THERE’S more to bikies than bullet wounds and brothels. Comanchero have their grubby fingers in many rorts but “debt collection” is a specialty. NEW PODCAST SERIES — LISTEN NOW.

Bikie lucky to be alive after ten shots fired with most hitting him

THERE are bikers, there are outlaws and then there are Comanchero: gangsters on Harleys who have hacked out a niche in the Australian crime scene with extreme violence.

Behind legitimate or semi-legit fronts like tattoo parlours, gyms and “security” firms, they might pretend to be a bunch of like-minded bogan bikers who get together to have fun with beer and strippers, but the truth is a little more sinister.

Comanchero Inc. is a serious crime family with more rackets than The Sopranos and more ink than the New York Times.

The way they go about terrorising victims is straight from Clockwork Orange. They have their grubby fingers in many rorts but “debt collection” is a specialty.

COMANCHERO BUSINESSES TARGETED IN POLICE RAIDS

Gang members routinely “buy” debts at a half-price discount then set out to collect the full amount using maximum intimidation through extreme force.

It is a short step from “debt collecting” to just “collecting” without bothering about a debt. This is otherwise known as extortion, as outlined in the Supreme Court recently in a hearing that highlights how brazenly outlaw bikers stand over other citizens.

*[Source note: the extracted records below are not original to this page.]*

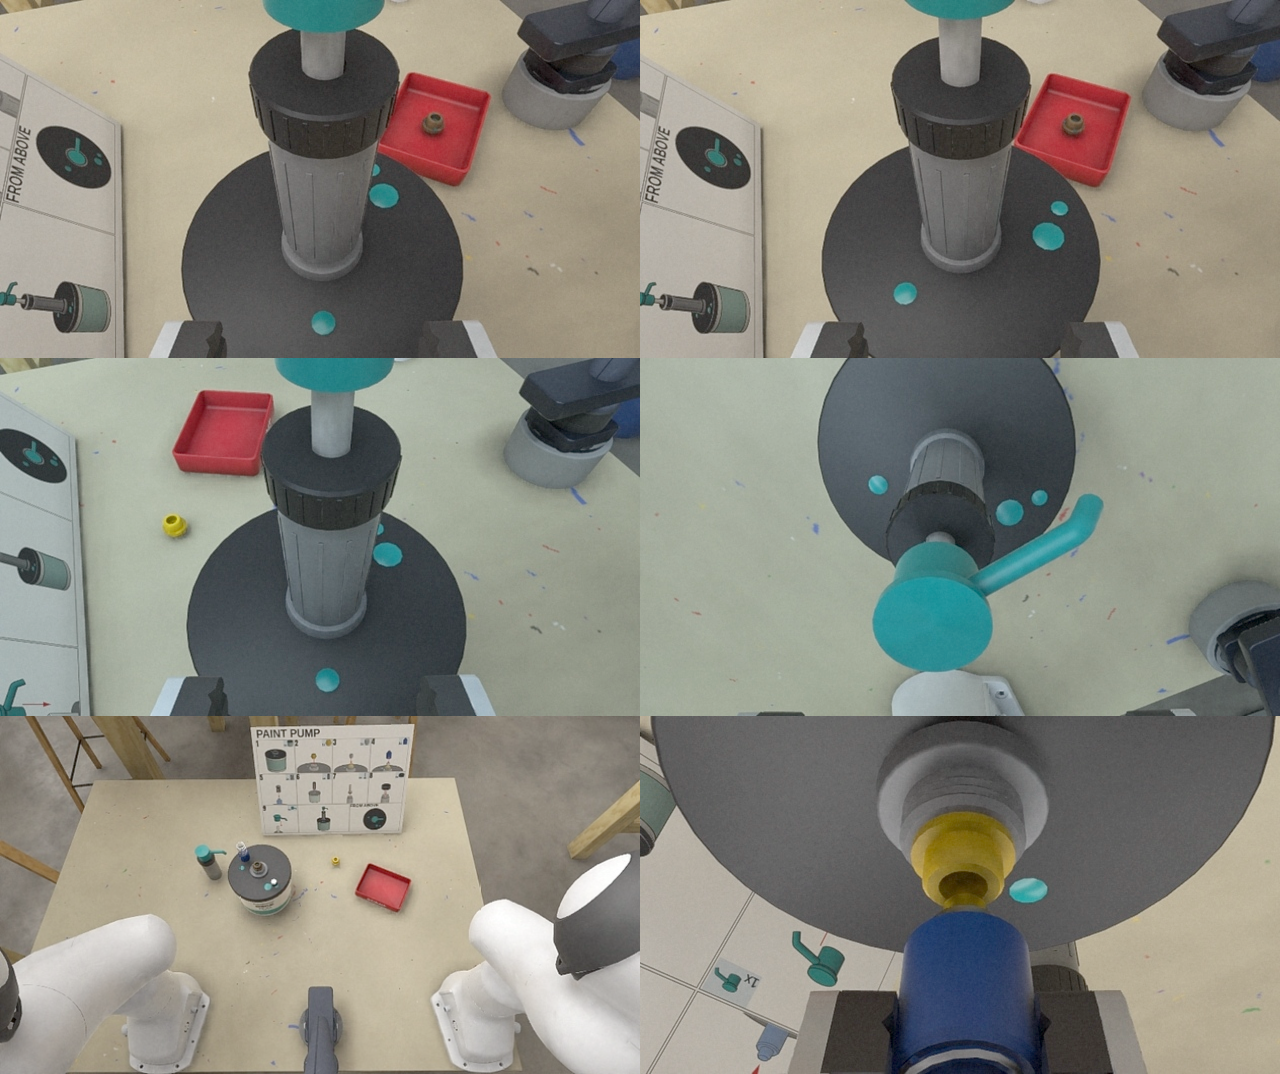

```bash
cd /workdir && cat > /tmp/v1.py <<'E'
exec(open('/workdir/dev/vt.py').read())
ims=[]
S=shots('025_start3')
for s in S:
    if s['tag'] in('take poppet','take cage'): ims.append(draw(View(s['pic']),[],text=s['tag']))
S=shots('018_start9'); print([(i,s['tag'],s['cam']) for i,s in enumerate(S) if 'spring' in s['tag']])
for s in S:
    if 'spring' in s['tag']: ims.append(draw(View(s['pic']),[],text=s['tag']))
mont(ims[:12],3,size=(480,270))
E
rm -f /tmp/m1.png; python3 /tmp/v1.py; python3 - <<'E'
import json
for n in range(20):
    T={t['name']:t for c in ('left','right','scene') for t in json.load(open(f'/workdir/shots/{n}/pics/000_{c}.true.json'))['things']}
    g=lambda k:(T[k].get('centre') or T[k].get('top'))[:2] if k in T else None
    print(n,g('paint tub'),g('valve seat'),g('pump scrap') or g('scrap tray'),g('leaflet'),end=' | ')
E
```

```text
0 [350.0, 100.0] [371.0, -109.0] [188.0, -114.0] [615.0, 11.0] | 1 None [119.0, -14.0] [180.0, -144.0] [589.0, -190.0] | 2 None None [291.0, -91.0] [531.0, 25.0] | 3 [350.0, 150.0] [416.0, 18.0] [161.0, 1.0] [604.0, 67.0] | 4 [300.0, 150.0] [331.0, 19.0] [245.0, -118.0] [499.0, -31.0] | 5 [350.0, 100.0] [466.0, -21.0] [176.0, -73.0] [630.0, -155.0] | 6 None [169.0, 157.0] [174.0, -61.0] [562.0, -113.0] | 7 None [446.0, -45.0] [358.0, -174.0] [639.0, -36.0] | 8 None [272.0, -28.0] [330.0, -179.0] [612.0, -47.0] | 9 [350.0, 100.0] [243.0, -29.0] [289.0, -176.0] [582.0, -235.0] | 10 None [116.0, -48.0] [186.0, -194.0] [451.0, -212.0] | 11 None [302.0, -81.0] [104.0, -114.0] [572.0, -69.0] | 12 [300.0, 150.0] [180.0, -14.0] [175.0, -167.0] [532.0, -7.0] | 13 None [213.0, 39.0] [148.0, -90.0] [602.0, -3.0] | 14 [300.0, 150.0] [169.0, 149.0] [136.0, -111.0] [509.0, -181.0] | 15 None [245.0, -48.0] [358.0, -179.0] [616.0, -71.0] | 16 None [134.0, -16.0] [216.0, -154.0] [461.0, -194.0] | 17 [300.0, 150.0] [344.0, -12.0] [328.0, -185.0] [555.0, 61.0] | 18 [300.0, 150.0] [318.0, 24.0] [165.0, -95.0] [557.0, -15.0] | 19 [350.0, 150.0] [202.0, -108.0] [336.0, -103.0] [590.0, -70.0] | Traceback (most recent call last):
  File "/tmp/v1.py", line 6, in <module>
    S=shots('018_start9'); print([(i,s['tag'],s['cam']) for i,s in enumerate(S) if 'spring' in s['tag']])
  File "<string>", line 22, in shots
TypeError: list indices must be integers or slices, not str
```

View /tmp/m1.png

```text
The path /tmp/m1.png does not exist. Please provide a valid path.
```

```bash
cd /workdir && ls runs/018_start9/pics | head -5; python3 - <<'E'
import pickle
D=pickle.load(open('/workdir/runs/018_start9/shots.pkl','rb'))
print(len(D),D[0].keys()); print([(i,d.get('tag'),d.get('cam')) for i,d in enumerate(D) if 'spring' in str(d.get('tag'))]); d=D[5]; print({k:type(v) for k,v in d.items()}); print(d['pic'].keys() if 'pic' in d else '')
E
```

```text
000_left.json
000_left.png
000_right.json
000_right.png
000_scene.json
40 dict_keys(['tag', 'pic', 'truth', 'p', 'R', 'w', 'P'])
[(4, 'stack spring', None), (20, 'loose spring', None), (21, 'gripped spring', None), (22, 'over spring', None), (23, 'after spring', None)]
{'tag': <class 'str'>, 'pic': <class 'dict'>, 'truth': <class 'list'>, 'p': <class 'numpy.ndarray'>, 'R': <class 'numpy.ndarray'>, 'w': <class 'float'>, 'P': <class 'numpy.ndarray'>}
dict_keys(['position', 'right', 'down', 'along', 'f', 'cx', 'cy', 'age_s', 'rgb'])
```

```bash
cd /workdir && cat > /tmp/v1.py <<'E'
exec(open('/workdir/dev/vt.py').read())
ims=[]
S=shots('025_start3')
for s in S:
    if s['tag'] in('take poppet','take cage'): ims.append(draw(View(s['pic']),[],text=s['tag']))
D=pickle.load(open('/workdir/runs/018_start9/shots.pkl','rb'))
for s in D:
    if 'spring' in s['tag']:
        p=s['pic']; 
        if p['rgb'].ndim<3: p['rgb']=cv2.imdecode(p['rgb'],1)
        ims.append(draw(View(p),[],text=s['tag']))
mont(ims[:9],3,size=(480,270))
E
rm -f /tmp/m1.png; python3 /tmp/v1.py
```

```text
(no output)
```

The court was considering the case of a Comanchero member, not yet 30 years old, with prior convictions for trafficking amphetamines, causing serious injury, dealing in proceeds of crime and possession of drugs, weapons and explosives.

Apart from a fondness for handguns, knives and swords, he is also apparently handy with social media — the sort of user who put the “gram” into Instagram.

In fact, prosecutors say, he used Instagram to order a victim to meet him at a suburban gym. When the target turned up, two waiting Comanchero allegedly demanded his Harley-Davidson motorcycle or $15,000 cash (payable that day) otherwise “you’ll get your head smashed in”.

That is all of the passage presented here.